She nodded. I couldn’t read her, not really, but the flashes of light had stopped again. I’d set myself back, with that stunt, but it was only a setback. With any luck, a couple of weeks and I’d be back to full strength.
I looked at Bellury’s house’s door. Then back at Paulsen. “Will you keep me from screwing this up? Please?”
“I’ll try,” she said, and gave me some advice as to how to break the news.
* * *
After roughly the hardest hour of my life, I sat outside, feeling numb, on the bench in Bellury’s garden. I’d lit up a cigarette and was smoking it, trying to clear my head of the suffocating sadness and panic—and my bruised and hurting throat. I’d pushed through as best I could with my bruised throat. I’d talked about Bellury to his wife, about all the good things he’d done for me, and said to me. He and Swartz were—well, half of the foundation of my world had gone away, and it was my fault. I owed him enough to sit there, awkwardly, and croak out what words I could, and try. Now it was over. She didn’t want to talk anymore. And she didn’t want to see me anymore. She knew whose fault it was, and I knew too.
“Can I sit here?” Paulsen asked quietly.
“It’s open.” I stubbed out the cigarette and waved my arm to dissipate whatever smoke I could.
Her nose wrinkled at the smell, but she sat down.
There was silence between us, but it wasn’t a happy silence. It wasn’t a comfortable one.

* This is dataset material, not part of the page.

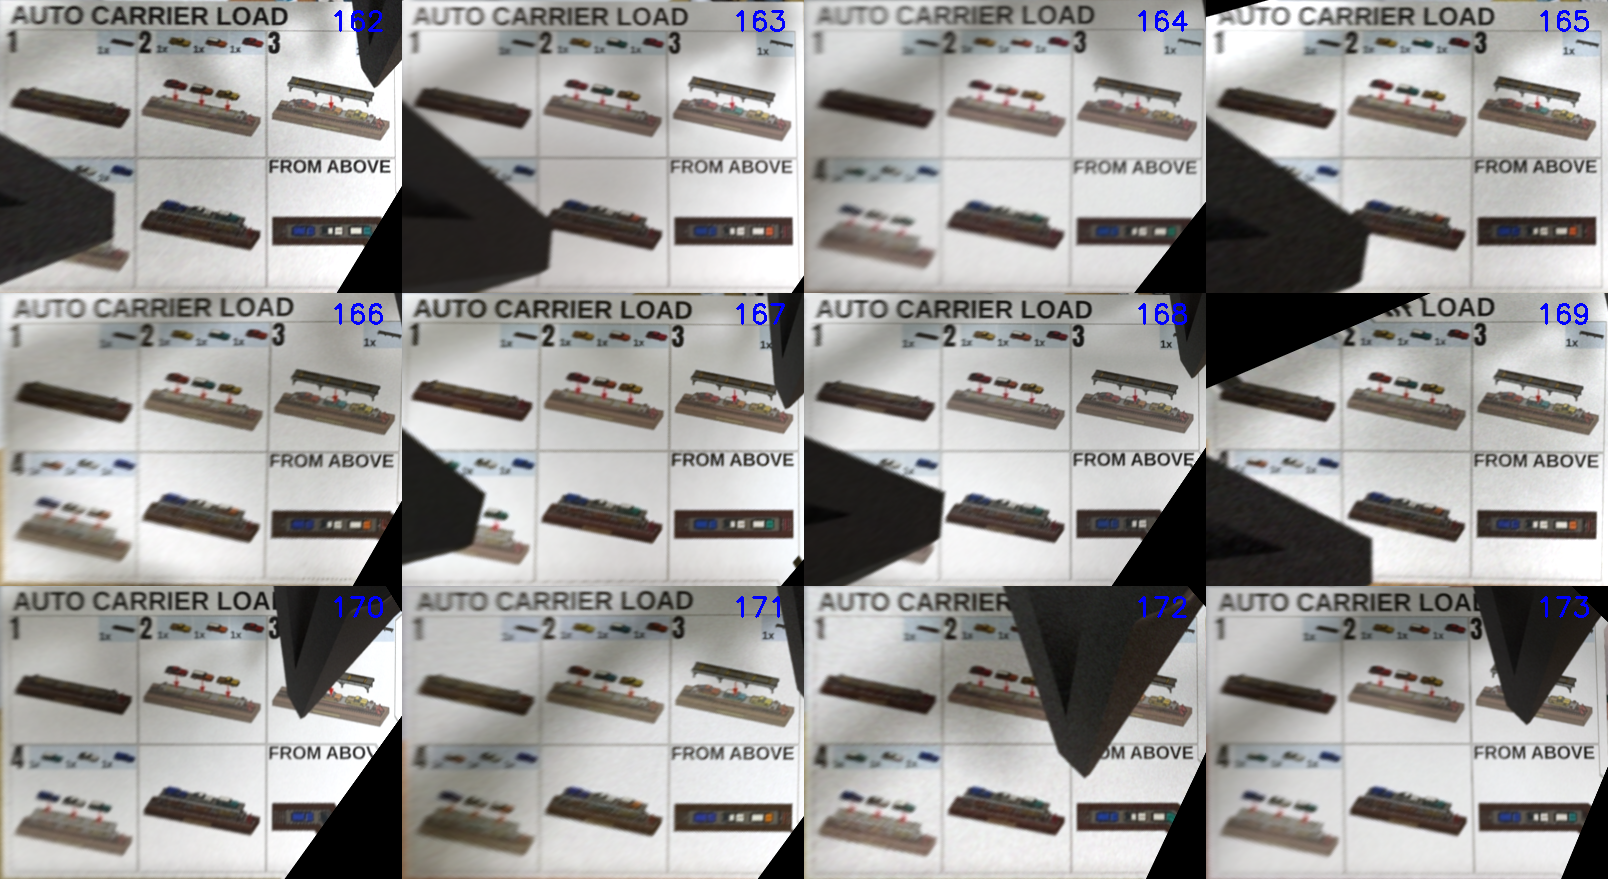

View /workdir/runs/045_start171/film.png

And all I could think about was that vision, that horrible vision. Would that be me by Christmas? Despair hung over my head, despair and the burned desperate taste of uncertainty.
“I guess I’ve lost my job now,” I said, voice raspy. “With Bellury—”
She straightened painfully, as if my choice of timing was just too painful.
“Just tell me.”
“Well . . . you realize I haven’t had a chance to even think about all of this yet.”
I was silent.
She cleared her throat after a moment. “Well, there will be a full independent review of your actions, I can promise you that. But you also closed a major case.” She held up a hand to silence my protest. “This isn’t my first rodeo, even if it’s yours. Cherabino’s still arguing for you hard, and has been for weeks. You’re not out yet.”
“But Bellury—”
She cut me off again, looking stern. “This is the day for us to remember a good cop and a good man. To plan a proper police funeral to honor him as he deserves. To heal. To figure out how not to do this again, if we can. If you can’t do that, if you can’t see beyond yourself that much, maybe this isn’t the job for you.”
“But—”
“Have I made myself clear?”
“Yes, ma’am.” I cleared my throat, pushing out the painful words: “What do you need me to do?”
She nodded. “That’s the right question. For now, I need you to sit here and let me think.”
“Yes, ma’am.” And I sat there, letting all the horrible results of all the last few days sit in my mind while I tortured myself over and over again.
I wasn’t hardly surprised to feel Stone in my head again at that point.
You survived, I said, with a sense of intense relief.
He was gone almost before I finished the thought.
* * *
Since nobody told me not to, I went back to work the next morning.
By the time I got there, it was still early, too early for most of the cops to be at work, and much too early for the army of secretaries to have arrived yet. I sat, alone at my borrowed desk in the middle of the empty secretaries’ pool, and drank another sip of honeyed tea. This morning the swelling had set in much worse and my voice was too rough to be understood without something to lubricate the pipes.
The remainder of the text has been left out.